My understanding was that the Earth that Arthur found and on which he met Fenchurch in So Long and Thanks for all the Fish was an Earth that was found in another dimension which the dolphins then used to replace the destroyed Earth.
And then the fling of hope, the finding of a shadow Earth in the implications of enfolded time, submerged dimensions, the pull of parallels, the deep pull, the spin of will, the hurl and split of it, the fight. A new Earth pulled into replacement, the dolphins gone.
This is in contrast with Mostly Harmless, where it is quite clear that Arthur was traveling through dimensions and ended up on an Earth in another dimension.
Yet this seems to be contradicted in the introduction of And Another Thing (which, by the mention of Fenchurch, is clearly referring to So Long and Thanks for all the Fish):
Arthur Dent eventually returned to the hole in space where the Earth used to be and discovered that the hole had been filled by an Earth-sized planet that looked and behaved remarkably like Earth.

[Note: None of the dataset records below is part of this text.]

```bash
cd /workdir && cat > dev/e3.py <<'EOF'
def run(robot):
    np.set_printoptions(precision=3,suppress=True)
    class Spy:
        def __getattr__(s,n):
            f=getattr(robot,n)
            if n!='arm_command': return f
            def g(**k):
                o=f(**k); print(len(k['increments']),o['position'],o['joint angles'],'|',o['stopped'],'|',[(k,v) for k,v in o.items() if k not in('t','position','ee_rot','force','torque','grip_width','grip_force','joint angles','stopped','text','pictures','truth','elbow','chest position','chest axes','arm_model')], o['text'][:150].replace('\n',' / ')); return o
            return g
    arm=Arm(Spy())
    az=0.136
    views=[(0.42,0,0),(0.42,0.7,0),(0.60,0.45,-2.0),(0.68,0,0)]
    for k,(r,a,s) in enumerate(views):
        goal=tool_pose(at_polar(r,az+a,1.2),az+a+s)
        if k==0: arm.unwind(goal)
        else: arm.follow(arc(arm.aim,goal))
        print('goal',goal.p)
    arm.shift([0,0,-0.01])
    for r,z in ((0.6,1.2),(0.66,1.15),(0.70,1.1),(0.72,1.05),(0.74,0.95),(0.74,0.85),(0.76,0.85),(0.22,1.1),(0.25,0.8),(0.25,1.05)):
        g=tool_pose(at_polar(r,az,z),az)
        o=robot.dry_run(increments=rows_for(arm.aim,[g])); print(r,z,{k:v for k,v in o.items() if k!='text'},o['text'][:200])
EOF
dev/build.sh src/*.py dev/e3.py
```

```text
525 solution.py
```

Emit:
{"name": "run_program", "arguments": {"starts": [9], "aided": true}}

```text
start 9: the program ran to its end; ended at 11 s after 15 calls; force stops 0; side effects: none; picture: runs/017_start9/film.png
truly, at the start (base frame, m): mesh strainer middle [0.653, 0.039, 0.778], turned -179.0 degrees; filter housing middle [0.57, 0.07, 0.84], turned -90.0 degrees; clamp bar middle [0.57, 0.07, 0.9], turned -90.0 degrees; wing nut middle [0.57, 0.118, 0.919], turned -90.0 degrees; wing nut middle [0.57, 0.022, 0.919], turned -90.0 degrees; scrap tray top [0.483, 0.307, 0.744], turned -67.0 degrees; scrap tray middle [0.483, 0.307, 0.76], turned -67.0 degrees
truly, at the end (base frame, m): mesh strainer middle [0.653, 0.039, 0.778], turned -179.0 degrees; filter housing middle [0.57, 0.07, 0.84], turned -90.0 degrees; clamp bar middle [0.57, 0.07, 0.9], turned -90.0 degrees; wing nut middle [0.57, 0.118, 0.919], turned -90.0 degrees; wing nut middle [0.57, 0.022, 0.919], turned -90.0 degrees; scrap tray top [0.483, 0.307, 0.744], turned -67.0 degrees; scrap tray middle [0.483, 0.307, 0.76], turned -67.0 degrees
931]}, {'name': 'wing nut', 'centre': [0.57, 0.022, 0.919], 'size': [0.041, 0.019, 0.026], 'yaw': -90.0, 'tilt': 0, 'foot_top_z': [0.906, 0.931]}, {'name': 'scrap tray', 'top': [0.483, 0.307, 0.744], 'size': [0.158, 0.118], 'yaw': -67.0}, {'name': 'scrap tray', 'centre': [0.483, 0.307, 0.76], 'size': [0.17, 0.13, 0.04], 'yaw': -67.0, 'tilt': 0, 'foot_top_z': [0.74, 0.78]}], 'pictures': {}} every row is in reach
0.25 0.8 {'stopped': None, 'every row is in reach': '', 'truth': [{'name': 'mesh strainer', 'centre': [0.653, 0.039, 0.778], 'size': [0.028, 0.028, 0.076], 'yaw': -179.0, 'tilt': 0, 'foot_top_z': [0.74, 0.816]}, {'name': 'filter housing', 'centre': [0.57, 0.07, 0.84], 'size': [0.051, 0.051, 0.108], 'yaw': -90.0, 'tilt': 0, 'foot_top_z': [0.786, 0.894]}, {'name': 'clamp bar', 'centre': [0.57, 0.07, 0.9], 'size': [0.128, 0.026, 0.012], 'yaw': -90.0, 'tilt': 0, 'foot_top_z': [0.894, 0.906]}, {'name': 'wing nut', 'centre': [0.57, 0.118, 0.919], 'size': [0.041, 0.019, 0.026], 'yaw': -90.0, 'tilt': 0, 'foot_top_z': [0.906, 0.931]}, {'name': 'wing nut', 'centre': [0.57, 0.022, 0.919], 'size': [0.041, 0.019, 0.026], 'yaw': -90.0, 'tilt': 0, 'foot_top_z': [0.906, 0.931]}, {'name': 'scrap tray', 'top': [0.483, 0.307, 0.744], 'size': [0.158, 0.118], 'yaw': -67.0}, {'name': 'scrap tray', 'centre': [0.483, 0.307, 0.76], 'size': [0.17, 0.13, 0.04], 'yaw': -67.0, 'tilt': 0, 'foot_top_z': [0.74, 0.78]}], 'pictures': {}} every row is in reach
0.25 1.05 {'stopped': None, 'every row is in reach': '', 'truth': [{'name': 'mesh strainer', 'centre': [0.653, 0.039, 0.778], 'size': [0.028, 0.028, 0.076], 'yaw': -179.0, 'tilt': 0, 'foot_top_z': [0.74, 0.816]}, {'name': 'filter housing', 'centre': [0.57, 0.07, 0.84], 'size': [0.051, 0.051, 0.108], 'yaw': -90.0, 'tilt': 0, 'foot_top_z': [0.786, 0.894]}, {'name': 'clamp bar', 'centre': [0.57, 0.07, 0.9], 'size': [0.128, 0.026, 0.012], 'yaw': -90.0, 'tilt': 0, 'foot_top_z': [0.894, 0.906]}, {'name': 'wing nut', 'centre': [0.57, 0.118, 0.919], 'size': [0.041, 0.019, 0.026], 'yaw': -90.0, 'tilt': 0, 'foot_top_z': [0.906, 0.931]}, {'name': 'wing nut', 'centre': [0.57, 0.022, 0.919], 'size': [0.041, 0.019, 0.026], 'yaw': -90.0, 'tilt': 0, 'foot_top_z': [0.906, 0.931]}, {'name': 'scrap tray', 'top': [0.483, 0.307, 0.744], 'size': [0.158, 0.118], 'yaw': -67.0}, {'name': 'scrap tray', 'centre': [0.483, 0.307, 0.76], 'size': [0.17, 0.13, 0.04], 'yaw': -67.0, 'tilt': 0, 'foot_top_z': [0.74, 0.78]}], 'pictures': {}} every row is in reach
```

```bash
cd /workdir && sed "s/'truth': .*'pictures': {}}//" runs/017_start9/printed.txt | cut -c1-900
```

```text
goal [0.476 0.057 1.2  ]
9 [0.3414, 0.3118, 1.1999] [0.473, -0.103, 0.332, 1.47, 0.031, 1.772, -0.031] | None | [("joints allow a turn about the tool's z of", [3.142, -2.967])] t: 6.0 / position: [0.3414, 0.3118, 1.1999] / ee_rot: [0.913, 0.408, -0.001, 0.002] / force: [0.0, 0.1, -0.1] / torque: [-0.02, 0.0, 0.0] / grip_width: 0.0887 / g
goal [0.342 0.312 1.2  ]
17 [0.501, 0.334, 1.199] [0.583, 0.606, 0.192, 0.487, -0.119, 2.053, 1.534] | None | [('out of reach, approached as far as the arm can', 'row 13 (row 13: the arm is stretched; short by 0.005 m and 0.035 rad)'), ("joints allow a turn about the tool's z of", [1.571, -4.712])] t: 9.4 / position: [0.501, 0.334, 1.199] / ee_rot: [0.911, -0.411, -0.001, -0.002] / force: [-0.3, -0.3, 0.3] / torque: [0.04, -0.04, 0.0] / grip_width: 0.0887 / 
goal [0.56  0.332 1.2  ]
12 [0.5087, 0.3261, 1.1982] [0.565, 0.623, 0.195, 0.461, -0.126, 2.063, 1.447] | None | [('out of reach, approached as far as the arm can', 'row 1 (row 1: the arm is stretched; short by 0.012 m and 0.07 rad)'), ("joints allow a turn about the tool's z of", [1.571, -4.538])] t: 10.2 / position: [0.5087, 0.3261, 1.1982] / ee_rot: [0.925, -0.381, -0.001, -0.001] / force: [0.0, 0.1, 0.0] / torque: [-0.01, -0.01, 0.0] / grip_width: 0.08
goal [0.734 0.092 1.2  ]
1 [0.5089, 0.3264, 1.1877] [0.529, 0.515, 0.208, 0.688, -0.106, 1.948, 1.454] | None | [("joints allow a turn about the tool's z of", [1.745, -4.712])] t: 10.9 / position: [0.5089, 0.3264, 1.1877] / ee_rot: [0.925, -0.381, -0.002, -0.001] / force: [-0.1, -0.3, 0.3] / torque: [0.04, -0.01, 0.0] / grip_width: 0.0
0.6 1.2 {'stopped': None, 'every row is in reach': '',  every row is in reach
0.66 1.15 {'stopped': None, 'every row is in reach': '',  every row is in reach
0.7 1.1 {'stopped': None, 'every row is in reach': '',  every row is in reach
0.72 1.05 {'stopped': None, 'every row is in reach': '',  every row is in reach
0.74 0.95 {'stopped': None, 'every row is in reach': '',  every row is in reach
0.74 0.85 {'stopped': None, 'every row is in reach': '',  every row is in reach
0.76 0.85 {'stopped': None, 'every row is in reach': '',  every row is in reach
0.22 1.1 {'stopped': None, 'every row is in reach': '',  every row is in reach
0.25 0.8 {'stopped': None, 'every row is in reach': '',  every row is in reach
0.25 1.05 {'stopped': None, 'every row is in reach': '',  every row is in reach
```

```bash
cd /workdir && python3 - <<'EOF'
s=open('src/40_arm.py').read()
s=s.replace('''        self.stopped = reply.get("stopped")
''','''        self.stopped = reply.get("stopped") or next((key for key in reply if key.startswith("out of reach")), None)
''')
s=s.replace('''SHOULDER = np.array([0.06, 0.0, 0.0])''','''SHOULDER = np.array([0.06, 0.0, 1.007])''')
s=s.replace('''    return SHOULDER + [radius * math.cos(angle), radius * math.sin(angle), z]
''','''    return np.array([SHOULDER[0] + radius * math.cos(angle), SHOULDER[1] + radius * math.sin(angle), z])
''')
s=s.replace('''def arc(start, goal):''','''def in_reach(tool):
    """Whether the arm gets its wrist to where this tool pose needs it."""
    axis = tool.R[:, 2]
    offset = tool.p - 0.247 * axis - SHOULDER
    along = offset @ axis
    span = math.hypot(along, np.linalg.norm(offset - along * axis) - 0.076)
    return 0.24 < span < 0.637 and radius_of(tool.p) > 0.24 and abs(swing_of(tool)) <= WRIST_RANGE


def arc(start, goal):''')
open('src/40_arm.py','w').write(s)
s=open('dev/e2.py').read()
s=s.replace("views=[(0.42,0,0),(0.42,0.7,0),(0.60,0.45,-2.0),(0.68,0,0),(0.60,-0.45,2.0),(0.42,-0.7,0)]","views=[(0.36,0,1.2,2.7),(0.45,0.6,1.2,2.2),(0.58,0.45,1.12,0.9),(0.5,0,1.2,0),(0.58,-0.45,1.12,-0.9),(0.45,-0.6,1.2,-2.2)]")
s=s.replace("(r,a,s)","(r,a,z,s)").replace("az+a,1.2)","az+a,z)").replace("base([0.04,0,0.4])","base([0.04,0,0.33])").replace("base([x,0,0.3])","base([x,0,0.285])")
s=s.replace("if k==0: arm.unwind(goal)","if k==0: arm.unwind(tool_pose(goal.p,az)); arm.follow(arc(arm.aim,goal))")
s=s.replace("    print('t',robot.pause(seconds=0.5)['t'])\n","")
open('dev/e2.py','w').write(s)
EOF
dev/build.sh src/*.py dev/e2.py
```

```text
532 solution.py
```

In fact this planet was an Earth, just not Arthur’s. Not this Arthur’s, at any rate. Because his home planet was at the centre of a Plural zone, the Arthur we are concerned with had found himself shuffled along the dimensional axis to an Earth that had never been destroyed by Vogons. This rather made our Arthur’s day, and his usually pessimistic mood was further improved when he encountered Fenchurch, his soulmate. Luckily this idyllic period was not cut short by bumping into any alternate Universe Arthurs who may have been wandering around, possibly in Los Angeles working for the BBC.
So did Eoin Colfer mess up? Or am I missing something?